To closely model thought we have a one dimensional medium. It seems Science is best served by thinking in a stream; So is Art better serviced by thinking in a sea?


The two dimensional media escape all but a few. The ability to draw or present web sites would be good examples of two dimensional media. Anything that leaves an image that is singular in nature during its time of sense.


Three dimensional media escape from thought entirely into new realms of meaninglessness. We find here games, especially of the virutal role player variety where an electronic iconic thing is moving a world about it.


It would seem that the more complex the thought model, the less sophisticated a story it can bear.


These models of reality take more horsepower than - say - a game of chess. But chess, only requiring a sort of two dimensional thought, has more story possibilities than an episode of Dragonball Z.


To try and draw it into two dimensions, we try and watch it in Japanese rather than American as the music is more convincing.


Programming is a kind of four or five dimensional model of thought, and web programming used to be a five or six dimensional model with templates, sql files and all manner of support files.


The more complex the model, remember, the harder it is to be creative with it. Therefore the second generation of web creativity actually slipped into more meaningless complexity. VRML is all very good in the laboratory, but there are few real world applications, except the obvious one, a VRML webcam could be interesting.


Anything that models the human body gives a chess like complexity to strategy games, so we get three dimensional thinking (try to see this is three dimensions of the stuff or media of thought, rather than spacial thinking) occuring in a more complex medium.
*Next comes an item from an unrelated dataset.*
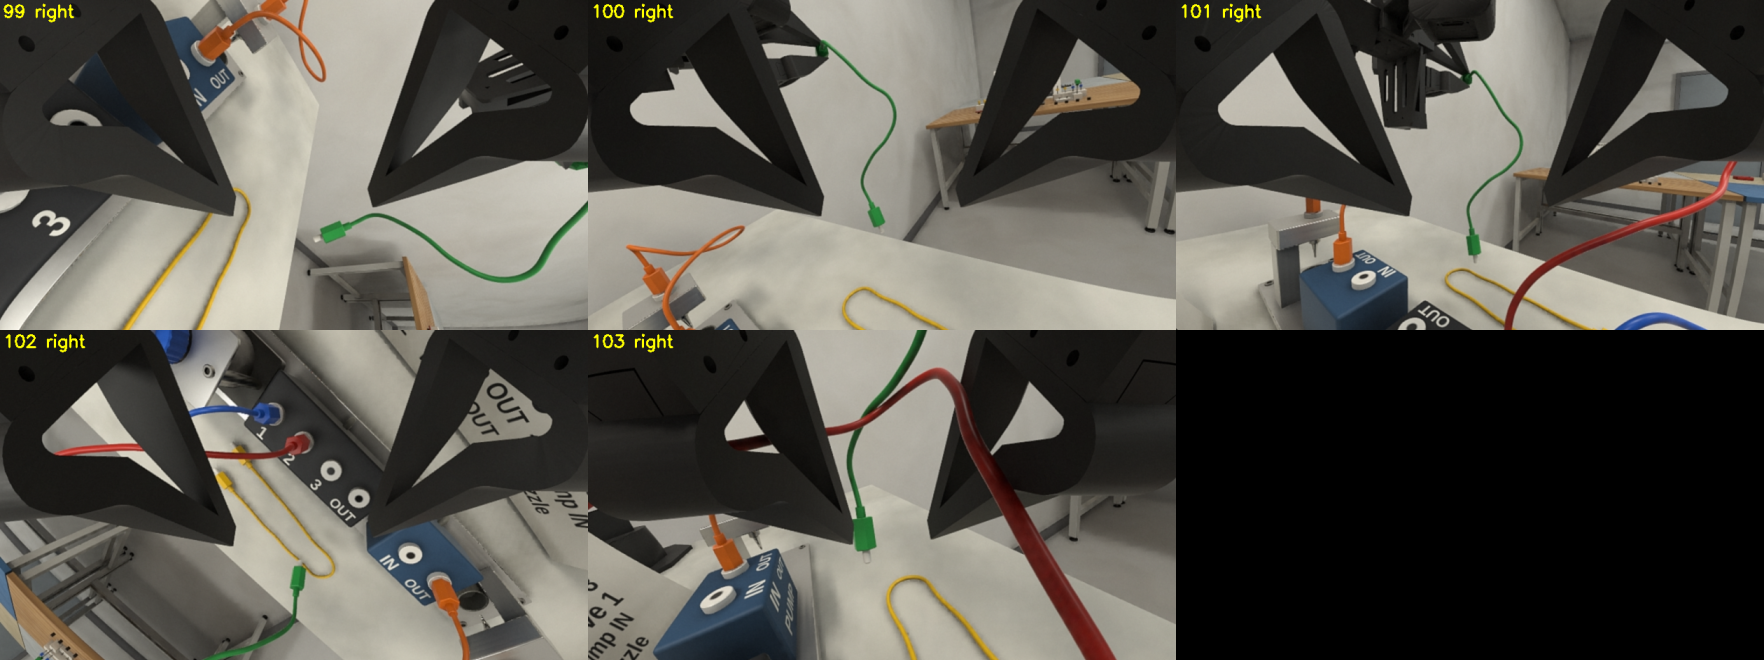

These games are almost too much for humanity to bear.


They are so addictive that this article could be interrupted by yourself, or already carry the scars of a reboot, because I had to look in to some artificial world.


VRML games, being by their nature complex, are profoundly similar in contexts. There are only so many things you can do when being a viewpoint.


This is why the ASP/PHP model of development is superior.

Applying Fusebox methodology is also brilliant, but is that not using a lower dimensional (mechanical) medium in order to add intelligence to the higher dimensional media?


It works for business applications, but I would rather do a complex interdependent world model using object oriented language than assembler anyday. Reduction of the number of components to work with allows more productivity.


Reduction of the task into smaller tasks allows a more functional and reusable set of working components leaps into new territory. This is not to be construed as an argument for or against Fusebox, but an line of reasoning, to progress to more complex interactions of objects in our thinking.


BTW blogging is a one dimensional media taken to absurd delights.


DISCLAIMER: Views expressed herein are conjecture and do not form part of any particular development strategy.